The first reported Ti:sapphire laser operation was performed in June 1982 by Peter Moulton at the 12th International Quantum Electronics Conference in Munich, Germany.1 It was the first time Ti3+ was used as the active ion for laser gain. In 1998, Spectra-Physics offered the first commercial Ti:sapphire laser, a broadly tunable continuous-wave model and, in late 1990, the first ultrafast Ti:sapphire laser, a picosecond mode-locked oscillator. Soon thereafter, the ultrafast and tunable laser communities quickly replaced their cumbersome dye lasers with the popular argon-ion-pumped Ti:sapphire systems, resulting in a sudden paradigm shift rarely seen in research.

This Spectra-Physics Tsunami oscillator is being pumped by a Millennia laser at 532 nm. Courtesy of Lund University in Sweden.

During their quick ascension in popularity, these laser systems continued evolving with the introduction in the mid-1990s of tabletop commercial amplified systems based on chirped pulse amplification techniques and, in 1996, with the Millennia, a high-power diode-pumped solid-state (DPSS) 532-nm laser. The use of DPSS lasers over argon-ion lasers as the pump significantly reduced the complexity of ultrafast setups and drastically reduced the amplitude noise, a key improvement for demanding femtosecond spectroscopy experiments.

Since then, a complete set of accessories has been developed to support and complement Ti:sapphire lasers. Optical parametric oscillators and amplifiers can extend wavelength tunability to access the deep-UV (<200 nm) and mid-IR regions (>20 μm). Such spectrally agile tools have proved invaluable for multiwavelength time-resolved spectroscopy.

Shown is a diode-pumped solid-state laser pumping an ultrafast Ti:sapphire laser.
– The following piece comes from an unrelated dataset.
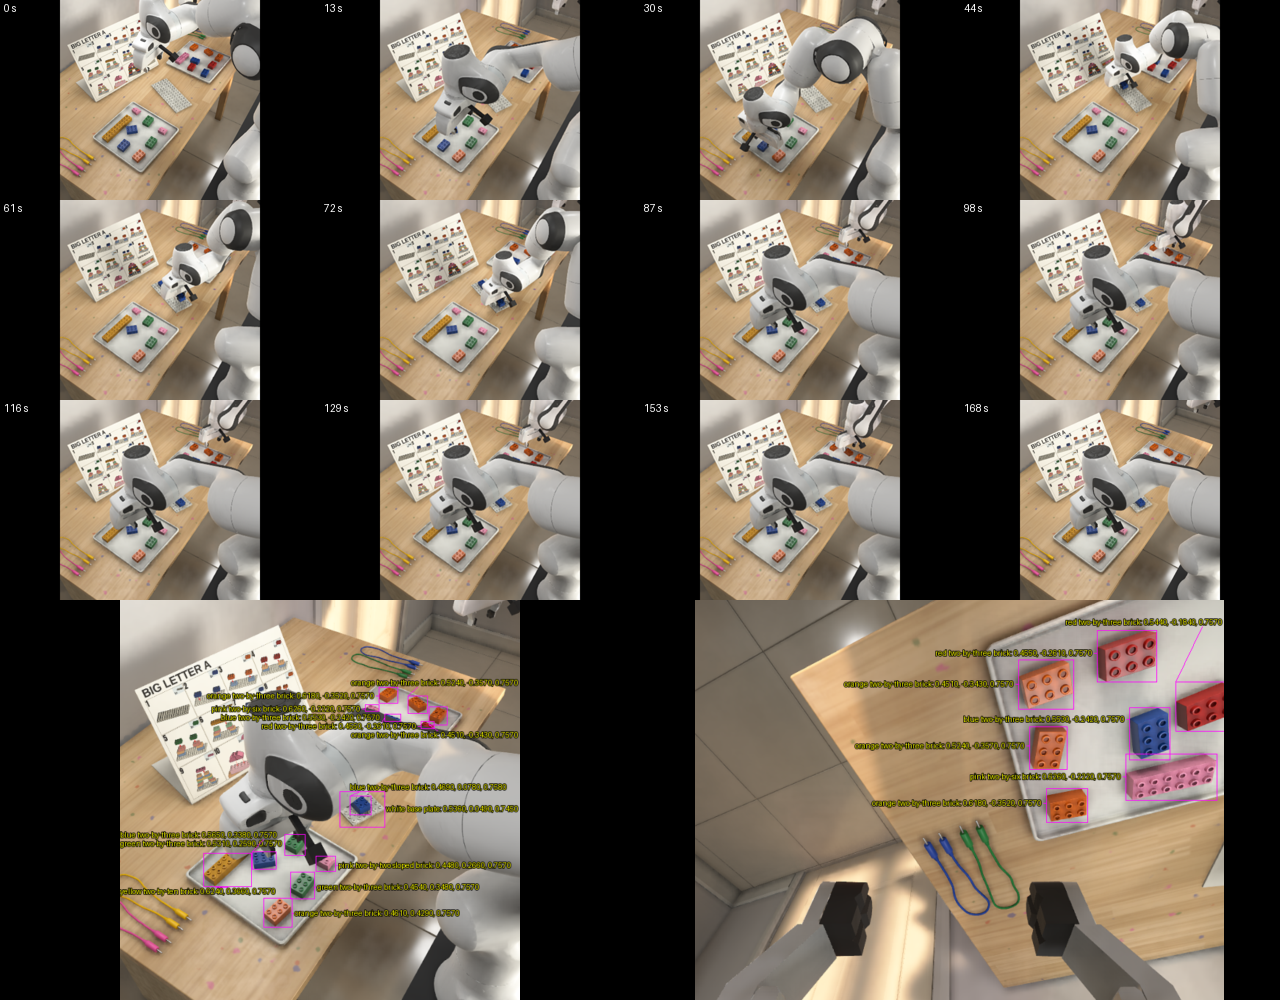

Compared with other competing media, the Ti:sapphire medium is extremely flexible and provides high performance and several advantages. It is unmatched in its characteristics for delivering a combination of broad spectral bandwidth, a range of repetition rates, wide tunability and high-average-power levels. Spectral outputs of Ti:sapphire lasers range from ultranarrow single frequency to several hundred nanometers of bandwidth, resulting in ultrafast pulses as short as a few oscillations of the electric field at 5.5 fs. At the same time, repetition rates can range from single-shot output for maximum energy up to multigigahertz quasi-CW output with tunability of 400 nm and average powers of many watts.

As the push for even shorter, almost single-cycle pulses and high-precision optical metrology gained momentum, an important development was the stabilization of the carrier envelope phase (CEP), which paved the way for the generation of attosecond (10–18 s) pulses in the x-ray spectrum through high-harmonic generation. Attosecond laser sources are extending the frontier in probing dynamic molecular processes with unprecedented time resolution.

CEP stabilization also plays a critical role in optical frequency metrology, where an octave-spanning CEP-stabilized ultrafast oscillator can be used as a frequency comb. Frequency combs are accurate “optical clocks” and can measure optical frequencies with extraordinary precision. This work was honored with the 2005 Nobel Prize in physics, which was awarded to Theodore W. Hänsch and John L. Hall.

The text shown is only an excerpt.